I've heard that it's difficult for an iPhone app to regain control
after launching the browser via which the user logs in to the service
provider.  Perhaps an iPhone expert can help you with that.

Can an iPhone app store its access token secret, in such a way that
other apps on the same iPhone can't read it?  This is necessary to
defend against attacks by a malicious app, which an attacker might
lure the user into running.

Assume that the consumer secret won't be a secret.  It might as well
be an empty string or "s".  The system will be vulnerable to this
attack: an attacker uses your software, hacks his iPhone or simulator
to extract the consumer secret, and implements another app that uses
it.  The attacker lures a user into running his app.  The user runs
it, logs in to your service provider and authorizes the software to
act on his behalf.  Then the software does something malicious.  As
far as I know, any software is vulnerable to such an attack if it can
be run on a platform controlled by an attacker (such as a mobile
device or personal computer).

Nonetheless, OAuth provides some security.  At least it assures that
the user has authorized a particular app on a particular iPhone.

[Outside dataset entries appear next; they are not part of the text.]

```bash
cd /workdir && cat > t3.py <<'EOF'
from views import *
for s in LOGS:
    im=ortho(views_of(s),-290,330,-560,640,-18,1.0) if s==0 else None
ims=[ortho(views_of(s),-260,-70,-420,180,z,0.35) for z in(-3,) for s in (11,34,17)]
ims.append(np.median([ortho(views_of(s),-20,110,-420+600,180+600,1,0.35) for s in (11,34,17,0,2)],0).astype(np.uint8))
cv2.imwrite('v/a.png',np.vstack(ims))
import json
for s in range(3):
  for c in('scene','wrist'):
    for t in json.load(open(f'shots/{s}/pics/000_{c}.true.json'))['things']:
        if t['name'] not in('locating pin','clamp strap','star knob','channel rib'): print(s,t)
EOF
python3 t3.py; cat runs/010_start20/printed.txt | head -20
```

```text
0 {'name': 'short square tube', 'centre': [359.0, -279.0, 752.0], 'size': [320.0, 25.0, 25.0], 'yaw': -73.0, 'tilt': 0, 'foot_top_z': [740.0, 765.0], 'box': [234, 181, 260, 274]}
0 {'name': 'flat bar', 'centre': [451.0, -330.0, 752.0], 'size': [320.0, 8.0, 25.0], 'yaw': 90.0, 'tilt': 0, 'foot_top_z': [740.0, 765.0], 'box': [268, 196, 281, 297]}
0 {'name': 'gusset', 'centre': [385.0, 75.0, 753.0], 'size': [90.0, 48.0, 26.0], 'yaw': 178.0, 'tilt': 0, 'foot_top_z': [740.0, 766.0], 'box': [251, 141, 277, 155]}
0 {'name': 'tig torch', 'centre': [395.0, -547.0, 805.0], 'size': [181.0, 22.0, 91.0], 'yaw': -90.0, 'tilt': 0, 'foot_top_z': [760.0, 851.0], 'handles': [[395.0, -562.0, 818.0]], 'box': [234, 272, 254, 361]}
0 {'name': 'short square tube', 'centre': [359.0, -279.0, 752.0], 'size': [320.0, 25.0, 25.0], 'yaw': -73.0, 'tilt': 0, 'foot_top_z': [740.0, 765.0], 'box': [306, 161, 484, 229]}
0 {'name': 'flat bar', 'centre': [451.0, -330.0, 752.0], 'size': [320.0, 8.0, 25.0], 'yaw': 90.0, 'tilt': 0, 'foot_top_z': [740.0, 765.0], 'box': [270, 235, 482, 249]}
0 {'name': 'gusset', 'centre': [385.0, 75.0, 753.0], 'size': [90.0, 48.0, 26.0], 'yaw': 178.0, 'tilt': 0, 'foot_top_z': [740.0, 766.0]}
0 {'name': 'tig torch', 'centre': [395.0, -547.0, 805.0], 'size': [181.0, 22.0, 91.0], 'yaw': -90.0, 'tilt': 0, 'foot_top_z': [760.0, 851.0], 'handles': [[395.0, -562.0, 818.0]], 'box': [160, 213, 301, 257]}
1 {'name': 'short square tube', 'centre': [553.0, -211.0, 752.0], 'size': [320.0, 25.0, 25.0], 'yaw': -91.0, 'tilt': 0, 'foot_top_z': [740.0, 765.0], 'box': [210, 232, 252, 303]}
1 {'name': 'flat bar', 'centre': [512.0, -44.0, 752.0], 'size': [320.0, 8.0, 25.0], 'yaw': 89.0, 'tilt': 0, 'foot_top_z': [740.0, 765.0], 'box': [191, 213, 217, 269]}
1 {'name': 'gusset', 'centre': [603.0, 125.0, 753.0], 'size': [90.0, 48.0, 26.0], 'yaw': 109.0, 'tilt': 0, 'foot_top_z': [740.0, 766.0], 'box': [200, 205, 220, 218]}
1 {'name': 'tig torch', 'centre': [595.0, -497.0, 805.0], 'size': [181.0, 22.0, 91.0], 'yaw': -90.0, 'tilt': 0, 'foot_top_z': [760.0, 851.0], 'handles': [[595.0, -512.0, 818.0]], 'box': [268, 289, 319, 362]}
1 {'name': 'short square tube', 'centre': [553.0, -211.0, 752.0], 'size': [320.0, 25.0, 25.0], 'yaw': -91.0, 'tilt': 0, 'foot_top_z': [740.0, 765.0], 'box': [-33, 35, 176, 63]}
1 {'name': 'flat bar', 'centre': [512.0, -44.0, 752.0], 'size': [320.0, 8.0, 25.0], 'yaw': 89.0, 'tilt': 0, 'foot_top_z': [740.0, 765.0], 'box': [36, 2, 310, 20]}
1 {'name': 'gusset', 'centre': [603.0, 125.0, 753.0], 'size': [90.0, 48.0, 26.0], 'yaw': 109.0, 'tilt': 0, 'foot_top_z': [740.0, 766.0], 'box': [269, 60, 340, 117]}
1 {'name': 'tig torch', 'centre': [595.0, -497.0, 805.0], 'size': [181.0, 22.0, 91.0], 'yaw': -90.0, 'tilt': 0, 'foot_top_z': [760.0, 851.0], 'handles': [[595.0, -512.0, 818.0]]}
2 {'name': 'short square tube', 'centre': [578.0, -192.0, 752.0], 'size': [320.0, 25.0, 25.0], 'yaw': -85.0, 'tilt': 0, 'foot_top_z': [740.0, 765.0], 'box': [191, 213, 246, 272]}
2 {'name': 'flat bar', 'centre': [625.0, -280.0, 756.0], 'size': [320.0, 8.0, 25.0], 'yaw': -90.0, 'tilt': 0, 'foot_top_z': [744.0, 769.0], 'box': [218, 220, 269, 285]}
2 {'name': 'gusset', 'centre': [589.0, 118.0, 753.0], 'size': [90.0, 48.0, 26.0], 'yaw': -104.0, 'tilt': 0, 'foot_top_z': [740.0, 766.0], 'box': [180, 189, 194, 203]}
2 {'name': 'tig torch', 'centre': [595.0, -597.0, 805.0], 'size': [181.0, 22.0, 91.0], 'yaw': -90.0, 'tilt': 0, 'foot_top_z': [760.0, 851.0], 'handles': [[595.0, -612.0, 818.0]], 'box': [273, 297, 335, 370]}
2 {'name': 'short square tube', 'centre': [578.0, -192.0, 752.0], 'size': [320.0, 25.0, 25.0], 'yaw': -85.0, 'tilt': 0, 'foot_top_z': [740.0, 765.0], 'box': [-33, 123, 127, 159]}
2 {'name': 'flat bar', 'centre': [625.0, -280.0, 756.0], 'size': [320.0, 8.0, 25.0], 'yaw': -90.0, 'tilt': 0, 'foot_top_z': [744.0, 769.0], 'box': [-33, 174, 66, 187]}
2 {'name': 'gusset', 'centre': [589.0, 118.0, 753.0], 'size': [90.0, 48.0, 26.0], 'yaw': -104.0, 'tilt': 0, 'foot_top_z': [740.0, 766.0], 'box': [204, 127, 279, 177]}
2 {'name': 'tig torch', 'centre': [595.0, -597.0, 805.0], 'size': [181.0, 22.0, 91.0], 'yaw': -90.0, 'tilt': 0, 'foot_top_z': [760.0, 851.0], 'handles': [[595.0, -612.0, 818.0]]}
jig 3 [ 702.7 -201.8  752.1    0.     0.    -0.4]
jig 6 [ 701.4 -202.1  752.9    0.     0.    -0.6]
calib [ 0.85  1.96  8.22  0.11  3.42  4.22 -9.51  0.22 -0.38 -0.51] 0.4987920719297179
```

Use SSL to hide the token secrets when they're sent from app server to
iPhone (in response to OAuth/HTTP requests) and the user's password
when it's sent from user to app server (in an HTTP form post).

When sending JSON to a server, you might want to defend against
tampering with the JSON, using a request body hash.
http://oauth.googlecode.com/svn/spec/ext/body_hash/1.0/oauth-bodyhash.html

On Jul 23, 1:37 pm, mw_java <[email protected]> wrote:
> I am relatively new to OAuth... I am creating an iPhone App which uses
> a REST Web Service (Jersey) to send JSON based data to a Java middle
> tier app server (JBoss).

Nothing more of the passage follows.